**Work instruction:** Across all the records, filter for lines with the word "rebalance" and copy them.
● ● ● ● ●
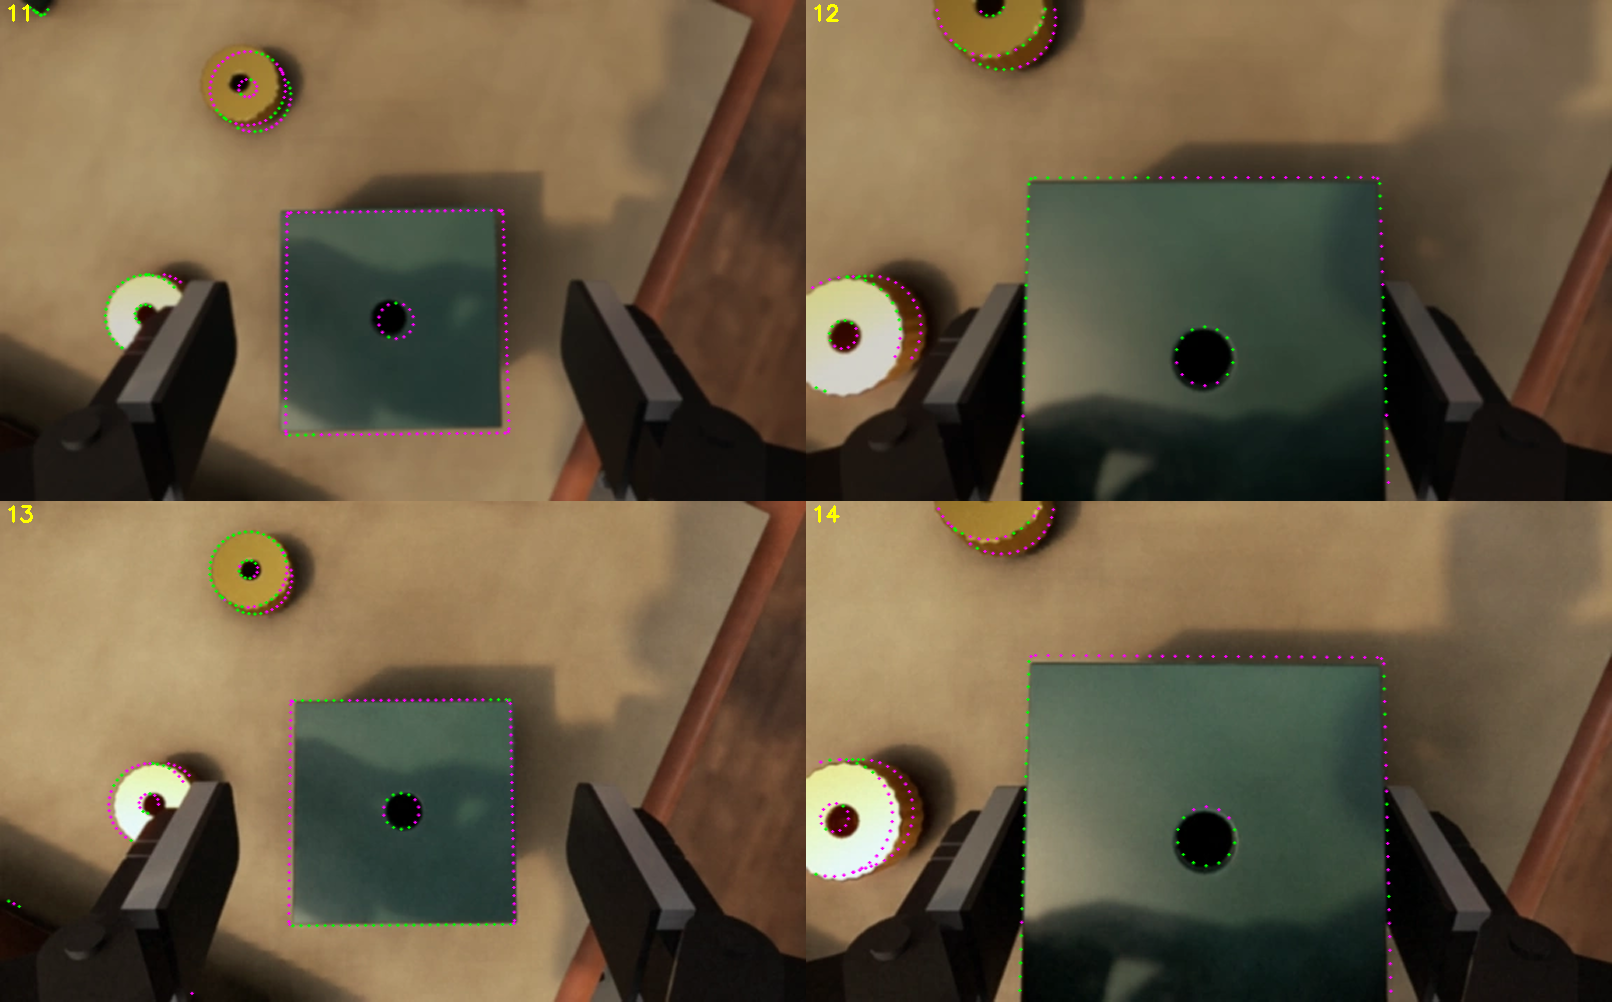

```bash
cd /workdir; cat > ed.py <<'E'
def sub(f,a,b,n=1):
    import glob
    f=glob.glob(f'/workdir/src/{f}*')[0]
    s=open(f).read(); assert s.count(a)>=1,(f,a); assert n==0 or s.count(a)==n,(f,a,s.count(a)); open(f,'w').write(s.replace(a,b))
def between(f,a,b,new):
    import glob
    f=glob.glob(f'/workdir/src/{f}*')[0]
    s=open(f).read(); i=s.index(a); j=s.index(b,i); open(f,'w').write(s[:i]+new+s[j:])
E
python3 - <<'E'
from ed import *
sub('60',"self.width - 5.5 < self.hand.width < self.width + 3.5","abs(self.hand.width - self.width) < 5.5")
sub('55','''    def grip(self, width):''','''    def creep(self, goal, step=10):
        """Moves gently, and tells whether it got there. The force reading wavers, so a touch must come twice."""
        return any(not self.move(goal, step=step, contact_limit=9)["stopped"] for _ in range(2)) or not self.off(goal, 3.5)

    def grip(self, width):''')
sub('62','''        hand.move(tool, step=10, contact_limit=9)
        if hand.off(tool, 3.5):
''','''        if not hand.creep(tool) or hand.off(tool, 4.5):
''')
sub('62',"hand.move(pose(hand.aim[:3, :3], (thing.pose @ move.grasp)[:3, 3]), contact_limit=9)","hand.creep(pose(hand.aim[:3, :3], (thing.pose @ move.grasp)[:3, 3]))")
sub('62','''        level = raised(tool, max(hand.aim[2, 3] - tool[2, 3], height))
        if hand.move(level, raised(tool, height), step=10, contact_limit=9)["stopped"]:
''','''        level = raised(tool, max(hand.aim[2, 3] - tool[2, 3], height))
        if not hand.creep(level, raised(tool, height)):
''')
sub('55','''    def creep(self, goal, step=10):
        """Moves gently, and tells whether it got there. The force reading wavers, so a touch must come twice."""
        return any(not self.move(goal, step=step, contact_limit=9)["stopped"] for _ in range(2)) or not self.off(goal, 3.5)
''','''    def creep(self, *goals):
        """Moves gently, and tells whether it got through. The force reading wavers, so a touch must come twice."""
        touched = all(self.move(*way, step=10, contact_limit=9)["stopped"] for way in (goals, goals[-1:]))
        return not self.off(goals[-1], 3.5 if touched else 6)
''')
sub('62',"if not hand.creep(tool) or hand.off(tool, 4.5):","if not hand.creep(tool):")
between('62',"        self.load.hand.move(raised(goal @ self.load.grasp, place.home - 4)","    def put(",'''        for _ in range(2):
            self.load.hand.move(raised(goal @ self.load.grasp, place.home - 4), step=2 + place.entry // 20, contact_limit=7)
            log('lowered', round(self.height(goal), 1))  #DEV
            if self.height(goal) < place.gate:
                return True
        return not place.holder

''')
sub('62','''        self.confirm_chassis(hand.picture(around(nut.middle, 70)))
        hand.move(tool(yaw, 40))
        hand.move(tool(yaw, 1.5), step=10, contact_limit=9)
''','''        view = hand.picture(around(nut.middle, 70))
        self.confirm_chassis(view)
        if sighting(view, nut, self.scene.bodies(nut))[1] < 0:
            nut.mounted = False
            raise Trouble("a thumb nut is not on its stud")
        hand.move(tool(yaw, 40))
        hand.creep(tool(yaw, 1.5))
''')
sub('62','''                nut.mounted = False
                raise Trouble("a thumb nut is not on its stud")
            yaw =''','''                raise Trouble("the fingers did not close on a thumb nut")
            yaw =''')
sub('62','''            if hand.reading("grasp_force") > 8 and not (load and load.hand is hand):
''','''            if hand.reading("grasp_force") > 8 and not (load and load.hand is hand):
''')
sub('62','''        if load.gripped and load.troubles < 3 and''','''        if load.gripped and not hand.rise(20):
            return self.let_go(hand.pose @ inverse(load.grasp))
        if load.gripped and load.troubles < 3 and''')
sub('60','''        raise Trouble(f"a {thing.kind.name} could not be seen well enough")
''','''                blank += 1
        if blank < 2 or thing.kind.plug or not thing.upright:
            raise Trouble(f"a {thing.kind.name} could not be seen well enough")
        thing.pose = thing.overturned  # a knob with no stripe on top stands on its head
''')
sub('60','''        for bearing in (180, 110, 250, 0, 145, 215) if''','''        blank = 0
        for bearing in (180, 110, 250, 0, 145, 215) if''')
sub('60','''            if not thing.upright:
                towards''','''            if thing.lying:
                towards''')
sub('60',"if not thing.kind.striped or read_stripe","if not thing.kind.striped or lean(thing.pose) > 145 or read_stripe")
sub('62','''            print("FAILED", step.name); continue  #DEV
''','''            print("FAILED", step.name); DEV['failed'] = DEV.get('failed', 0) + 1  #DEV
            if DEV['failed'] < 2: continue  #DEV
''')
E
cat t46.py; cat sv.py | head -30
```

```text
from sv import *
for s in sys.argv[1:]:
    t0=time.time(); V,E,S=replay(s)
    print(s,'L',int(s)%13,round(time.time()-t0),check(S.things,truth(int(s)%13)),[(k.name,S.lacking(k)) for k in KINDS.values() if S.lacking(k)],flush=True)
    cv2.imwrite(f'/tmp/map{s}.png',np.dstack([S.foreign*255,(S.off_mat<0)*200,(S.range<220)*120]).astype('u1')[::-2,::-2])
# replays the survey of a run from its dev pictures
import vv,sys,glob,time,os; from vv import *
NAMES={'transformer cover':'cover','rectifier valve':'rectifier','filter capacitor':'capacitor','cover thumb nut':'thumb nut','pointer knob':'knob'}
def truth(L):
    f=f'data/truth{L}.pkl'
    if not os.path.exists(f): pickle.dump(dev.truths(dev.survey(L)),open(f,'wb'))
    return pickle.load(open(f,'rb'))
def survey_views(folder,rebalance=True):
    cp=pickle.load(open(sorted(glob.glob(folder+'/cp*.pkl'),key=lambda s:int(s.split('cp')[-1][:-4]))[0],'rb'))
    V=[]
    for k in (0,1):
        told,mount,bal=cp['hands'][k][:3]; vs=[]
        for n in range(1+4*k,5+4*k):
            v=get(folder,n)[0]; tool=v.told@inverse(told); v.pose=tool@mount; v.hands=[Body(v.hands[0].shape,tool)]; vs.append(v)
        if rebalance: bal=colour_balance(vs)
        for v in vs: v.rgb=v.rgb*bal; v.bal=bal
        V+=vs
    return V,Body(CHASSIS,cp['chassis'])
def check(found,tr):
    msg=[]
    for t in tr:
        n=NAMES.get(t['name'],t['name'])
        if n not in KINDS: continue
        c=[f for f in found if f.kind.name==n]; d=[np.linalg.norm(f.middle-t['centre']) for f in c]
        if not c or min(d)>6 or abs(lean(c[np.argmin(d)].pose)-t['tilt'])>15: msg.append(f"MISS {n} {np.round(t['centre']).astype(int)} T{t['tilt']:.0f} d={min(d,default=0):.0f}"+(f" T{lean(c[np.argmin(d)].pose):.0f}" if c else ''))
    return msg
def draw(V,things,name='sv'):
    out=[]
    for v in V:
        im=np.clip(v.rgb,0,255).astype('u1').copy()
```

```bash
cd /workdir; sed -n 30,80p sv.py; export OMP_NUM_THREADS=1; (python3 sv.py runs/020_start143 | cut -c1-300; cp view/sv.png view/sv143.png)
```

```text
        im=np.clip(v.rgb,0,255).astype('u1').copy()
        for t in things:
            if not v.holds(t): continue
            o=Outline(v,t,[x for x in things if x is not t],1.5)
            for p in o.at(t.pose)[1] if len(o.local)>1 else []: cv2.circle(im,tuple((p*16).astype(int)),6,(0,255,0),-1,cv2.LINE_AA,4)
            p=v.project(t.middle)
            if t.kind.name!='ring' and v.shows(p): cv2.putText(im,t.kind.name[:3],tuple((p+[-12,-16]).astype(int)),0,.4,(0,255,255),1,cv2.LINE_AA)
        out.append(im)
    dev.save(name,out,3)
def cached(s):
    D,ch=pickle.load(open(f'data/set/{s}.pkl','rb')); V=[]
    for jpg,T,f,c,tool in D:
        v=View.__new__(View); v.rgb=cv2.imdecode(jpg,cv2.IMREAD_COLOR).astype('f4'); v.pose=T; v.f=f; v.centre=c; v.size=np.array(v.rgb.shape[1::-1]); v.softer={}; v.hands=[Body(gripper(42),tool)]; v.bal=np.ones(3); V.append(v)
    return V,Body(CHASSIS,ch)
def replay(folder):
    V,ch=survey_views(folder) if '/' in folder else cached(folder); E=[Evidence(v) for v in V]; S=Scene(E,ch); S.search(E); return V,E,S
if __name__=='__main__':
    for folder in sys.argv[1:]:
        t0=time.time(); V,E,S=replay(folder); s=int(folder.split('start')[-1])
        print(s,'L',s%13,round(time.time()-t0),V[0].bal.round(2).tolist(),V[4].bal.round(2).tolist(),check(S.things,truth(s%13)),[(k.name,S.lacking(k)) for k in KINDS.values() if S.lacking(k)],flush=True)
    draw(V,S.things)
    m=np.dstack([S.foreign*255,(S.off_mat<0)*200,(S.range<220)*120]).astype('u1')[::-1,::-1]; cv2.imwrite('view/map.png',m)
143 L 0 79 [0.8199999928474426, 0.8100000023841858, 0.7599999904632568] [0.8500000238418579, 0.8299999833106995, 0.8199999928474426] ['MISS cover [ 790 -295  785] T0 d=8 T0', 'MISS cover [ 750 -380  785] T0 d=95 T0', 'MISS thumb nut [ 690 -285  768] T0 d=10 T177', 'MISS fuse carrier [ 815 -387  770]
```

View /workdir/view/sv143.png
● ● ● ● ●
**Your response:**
def survey_views(folder,rebalance=True):
        if rebalance: bal=colour_balance(vs)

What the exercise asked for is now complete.